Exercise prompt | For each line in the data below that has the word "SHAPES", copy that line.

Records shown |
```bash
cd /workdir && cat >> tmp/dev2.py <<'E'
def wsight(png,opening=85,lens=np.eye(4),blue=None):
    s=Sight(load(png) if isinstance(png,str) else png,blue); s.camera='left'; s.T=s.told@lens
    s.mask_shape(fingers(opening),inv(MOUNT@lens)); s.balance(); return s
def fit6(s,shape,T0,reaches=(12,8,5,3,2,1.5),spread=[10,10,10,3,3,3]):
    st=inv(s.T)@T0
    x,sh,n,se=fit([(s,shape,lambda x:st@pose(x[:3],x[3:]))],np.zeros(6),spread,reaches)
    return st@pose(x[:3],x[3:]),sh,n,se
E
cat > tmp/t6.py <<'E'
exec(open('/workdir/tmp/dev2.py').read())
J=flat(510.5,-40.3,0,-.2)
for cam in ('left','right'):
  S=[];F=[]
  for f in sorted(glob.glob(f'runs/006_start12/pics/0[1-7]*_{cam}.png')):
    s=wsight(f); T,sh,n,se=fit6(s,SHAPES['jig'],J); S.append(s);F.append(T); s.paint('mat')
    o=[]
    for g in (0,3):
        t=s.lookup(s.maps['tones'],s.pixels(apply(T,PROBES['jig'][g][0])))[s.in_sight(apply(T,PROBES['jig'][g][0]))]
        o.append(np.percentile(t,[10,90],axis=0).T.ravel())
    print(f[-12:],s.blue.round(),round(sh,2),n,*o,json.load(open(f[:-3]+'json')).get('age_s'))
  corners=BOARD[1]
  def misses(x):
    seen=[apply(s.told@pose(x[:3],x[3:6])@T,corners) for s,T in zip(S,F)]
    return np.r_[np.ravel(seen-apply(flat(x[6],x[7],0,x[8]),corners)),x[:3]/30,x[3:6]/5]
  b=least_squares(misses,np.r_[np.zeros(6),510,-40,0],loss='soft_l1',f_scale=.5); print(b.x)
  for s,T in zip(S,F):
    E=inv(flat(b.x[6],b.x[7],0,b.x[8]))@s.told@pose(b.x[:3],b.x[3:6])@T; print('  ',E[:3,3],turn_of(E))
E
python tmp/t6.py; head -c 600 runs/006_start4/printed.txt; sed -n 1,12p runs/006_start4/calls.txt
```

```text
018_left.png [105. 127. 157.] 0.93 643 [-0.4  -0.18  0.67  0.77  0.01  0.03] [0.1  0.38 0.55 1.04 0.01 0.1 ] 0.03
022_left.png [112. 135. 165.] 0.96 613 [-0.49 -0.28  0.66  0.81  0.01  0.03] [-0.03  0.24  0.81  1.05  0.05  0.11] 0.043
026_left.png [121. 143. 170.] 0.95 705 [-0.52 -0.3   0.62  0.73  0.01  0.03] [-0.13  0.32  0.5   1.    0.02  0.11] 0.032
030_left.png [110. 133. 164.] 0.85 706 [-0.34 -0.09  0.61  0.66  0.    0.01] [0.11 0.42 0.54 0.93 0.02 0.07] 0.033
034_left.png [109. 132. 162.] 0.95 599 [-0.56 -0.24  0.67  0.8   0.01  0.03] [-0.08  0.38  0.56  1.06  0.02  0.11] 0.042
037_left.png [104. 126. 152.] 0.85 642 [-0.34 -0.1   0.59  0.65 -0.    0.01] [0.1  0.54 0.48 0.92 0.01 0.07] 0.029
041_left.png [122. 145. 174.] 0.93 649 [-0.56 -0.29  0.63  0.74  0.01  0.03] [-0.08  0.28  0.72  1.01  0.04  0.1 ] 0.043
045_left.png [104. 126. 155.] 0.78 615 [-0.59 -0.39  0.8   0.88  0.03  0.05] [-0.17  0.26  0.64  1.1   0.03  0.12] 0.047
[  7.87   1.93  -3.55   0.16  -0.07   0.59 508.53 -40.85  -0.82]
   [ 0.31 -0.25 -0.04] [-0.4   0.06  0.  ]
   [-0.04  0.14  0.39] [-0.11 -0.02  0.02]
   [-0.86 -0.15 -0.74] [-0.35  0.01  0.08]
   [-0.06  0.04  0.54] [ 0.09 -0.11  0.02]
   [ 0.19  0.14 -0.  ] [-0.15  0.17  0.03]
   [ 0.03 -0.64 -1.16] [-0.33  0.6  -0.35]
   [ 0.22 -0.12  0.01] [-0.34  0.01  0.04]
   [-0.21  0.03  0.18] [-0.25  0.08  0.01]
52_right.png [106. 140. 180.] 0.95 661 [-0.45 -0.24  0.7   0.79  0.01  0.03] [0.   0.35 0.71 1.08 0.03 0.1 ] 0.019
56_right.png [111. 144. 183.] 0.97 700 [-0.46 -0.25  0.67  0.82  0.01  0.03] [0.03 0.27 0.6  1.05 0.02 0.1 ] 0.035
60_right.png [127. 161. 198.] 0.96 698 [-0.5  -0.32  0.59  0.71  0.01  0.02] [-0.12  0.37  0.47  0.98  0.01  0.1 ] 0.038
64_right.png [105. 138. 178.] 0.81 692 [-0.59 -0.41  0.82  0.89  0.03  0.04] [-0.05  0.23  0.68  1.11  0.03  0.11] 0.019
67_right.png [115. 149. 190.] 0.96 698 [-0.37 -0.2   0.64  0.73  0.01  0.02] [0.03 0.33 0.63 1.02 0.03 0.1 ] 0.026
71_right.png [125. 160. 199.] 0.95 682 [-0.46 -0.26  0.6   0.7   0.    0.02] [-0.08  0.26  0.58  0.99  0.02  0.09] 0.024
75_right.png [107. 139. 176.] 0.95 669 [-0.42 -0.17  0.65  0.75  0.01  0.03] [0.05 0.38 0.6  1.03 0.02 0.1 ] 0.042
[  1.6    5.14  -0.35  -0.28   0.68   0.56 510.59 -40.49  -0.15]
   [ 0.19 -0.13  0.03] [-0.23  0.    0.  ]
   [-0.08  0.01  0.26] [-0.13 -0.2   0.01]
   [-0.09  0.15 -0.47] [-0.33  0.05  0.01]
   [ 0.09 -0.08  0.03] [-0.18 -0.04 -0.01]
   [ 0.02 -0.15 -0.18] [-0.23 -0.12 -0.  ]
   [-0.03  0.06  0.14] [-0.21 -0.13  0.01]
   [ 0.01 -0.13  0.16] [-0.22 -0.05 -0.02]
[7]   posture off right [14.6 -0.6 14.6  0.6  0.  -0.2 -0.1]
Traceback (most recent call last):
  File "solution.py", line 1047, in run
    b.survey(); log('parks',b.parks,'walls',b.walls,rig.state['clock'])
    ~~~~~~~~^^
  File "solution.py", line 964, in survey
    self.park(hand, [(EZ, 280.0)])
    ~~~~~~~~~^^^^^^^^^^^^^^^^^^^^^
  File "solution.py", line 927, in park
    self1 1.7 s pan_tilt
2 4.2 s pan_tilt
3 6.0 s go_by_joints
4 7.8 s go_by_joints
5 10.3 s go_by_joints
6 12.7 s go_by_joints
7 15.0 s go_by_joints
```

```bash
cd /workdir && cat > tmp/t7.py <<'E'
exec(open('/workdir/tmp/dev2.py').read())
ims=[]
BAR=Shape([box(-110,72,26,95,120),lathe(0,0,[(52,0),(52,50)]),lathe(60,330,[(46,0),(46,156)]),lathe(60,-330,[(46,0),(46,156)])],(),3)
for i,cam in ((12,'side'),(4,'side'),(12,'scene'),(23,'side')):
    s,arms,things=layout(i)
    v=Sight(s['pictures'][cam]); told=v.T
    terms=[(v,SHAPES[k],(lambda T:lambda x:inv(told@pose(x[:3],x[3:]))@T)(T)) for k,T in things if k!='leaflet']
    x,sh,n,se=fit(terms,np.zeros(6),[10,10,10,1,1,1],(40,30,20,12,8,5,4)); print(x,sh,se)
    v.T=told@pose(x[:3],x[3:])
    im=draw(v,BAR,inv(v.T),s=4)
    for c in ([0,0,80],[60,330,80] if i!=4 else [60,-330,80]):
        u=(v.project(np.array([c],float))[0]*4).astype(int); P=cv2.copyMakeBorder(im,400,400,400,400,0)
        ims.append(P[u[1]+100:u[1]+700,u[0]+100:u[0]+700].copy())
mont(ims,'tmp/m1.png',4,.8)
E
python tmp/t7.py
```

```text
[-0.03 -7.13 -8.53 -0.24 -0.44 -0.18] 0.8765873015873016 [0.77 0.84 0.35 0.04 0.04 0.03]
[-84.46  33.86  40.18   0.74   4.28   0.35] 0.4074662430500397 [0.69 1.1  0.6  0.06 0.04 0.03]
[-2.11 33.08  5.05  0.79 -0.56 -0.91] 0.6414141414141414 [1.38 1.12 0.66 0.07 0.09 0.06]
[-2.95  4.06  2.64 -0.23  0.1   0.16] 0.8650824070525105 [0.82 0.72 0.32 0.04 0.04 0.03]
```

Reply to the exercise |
    s=wsight(f); T,sh,n,se=fit6(s,SHAPES['jig'],J); S.append(s);F.append(T); s.paint('mat')
    terms=[(v,SHAPES[k],(lambda T:lambda x:inv(told@pose(x[:3],x[3:]))@T)(T)) for k,T in things if k!='leaflet']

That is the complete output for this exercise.